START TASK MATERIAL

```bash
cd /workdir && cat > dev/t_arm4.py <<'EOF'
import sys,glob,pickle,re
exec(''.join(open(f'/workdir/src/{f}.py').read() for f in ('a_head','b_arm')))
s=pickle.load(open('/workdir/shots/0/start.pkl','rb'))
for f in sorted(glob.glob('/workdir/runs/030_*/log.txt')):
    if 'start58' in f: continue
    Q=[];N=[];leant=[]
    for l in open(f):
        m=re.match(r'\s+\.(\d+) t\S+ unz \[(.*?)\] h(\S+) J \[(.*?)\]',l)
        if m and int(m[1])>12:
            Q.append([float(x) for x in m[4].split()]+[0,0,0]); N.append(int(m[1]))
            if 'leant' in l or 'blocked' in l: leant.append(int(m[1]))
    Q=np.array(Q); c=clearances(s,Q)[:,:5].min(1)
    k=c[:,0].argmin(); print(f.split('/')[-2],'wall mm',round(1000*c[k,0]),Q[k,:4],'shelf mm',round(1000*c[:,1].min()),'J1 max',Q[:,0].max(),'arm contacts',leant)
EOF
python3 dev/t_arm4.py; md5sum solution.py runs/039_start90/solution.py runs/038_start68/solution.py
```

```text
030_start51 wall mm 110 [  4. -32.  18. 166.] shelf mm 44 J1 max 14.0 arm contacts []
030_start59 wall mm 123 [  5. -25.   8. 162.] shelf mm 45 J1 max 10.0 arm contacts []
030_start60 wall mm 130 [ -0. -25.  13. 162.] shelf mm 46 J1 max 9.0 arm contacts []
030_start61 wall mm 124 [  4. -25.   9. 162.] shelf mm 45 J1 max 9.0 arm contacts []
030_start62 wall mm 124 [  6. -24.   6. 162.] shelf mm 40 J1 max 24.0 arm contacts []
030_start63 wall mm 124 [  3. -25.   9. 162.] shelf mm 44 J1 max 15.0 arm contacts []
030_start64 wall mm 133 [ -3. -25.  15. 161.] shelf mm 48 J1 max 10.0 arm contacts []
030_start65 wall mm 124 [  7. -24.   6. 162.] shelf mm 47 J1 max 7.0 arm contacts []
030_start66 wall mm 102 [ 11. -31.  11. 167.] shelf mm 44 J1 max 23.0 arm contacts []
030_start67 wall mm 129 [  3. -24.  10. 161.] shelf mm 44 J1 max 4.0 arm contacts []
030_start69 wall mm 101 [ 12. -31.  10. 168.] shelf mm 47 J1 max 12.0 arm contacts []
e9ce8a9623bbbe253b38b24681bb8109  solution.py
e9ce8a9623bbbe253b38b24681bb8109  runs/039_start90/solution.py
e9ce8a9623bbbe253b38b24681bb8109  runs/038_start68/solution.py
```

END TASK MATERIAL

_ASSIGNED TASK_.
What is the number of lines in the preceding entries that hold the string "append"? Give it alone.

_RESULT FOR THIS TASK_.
2